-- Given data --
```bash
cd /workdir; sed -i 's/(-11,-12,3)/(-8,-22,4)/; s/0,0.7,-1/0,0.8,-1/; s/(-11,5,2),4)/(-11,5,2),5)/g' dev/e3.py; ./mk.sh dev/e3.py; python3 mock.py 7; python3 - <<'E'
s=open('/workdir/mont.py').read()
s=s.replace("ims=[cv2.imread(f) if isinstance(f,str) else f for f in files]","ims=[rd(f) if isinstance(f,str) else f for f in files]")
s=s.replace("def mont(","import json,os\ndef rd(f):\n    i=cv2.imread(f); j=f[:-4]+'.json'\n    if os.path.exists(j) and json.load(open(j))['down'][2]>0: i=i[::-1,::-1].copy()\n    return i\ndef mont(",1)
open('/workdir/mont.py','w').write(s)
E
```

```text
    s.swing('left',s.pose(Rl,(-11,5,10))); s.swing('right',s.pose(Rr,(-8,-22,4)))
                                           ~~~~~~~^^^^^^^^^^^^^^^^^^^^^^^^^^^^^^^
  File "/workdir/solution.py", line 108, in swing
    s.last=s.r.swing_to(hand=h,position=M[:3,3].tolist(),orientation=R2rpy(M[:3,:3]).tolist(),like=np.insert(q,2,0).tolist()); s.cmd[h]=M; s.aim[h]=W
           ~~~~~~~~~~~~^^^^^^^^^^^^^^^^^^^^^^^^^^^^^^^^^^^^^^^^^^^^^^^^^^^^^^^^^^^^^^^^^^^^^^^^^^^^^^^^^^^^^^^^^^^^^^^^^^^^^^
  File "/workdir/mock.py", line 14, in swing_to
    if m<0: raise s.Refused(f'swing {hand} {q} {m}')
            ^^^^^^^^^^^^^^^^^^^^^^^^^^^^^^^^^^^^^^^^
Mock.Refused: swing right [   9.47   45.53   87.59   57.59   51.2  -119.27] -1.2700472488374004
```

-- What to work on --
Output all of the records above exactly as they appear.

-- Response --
```bash
cd /workdir; sed -i 's/(-11,-12,3)/(-8,-22,4)/; s/0,0.7,-1/0,0.8,-1/; s/(-11,5,2),4)/(-11,5,2),5)/g' dev/e3.py; ./mk.sh dev/e3.py; python3 mock.py 7; python3 - <<'E'
s=open('/workdir/mont.py').read()
s=s.replace("ims=[cv2.imread(f) if isinstance(f,str) else f for f in files]","ims=[rd(f) if isinstance(f,str) else f for f in files]")
s=s.replace("def mont(","import json,os\ndef rd(f):\n    i=cv2.imread(f); j=f[:-4]+'.json'\n    if os.path.exists(j) and json.load(open(j))['down'][2]>0: i=i[::-1,::-1].copy()\n    return i\ndef mont(",1)
open('/workdir/mont.py','w').write(s)
E
```

```text
    s.swing('left',s.pose(Rl,(-11,5,10))); s.swing('right',s.pose(Rr,(-8,-22,4)))
                                           ~~~~~~~^^^^^^^^^^^^^^^^^^^^^^^^^^^^^^^
  File "/workdir/solution.py", line 108, in swing
    s.last=s.r.swing_to(hand=h,position=M[:3,3].tolist(),orientation=R2rpy(M[:3,:3]).tolist(),like=np.insert(q,2,0).tolist()); s.cmd[h]=M; s.aim[h]=W
           ~~~~~~~~~~~~^^^^^^^^^^^^^^^^^^^^^^^^^^^^^^^^^^^^^^^^^^^^^^^^^^^^^^^^^^^^^^^^^^^^^^^^^^^^^^^^^^^^^^^^^^^^^^^^^^^^^^
  File "/workdir/mock.py", line 14, in swing_to
    if m<0: raise s.Refused(f'swing {hand} {q} {m}')
            ^^^^^^^^^^^^^^^^^^^^^^^^^^^^^^^^^^^^^^^^
Mock.Refused: swing right [   9.47   45.53   87.59   57.59   51.2  -119.27] -1.2700472488374004
```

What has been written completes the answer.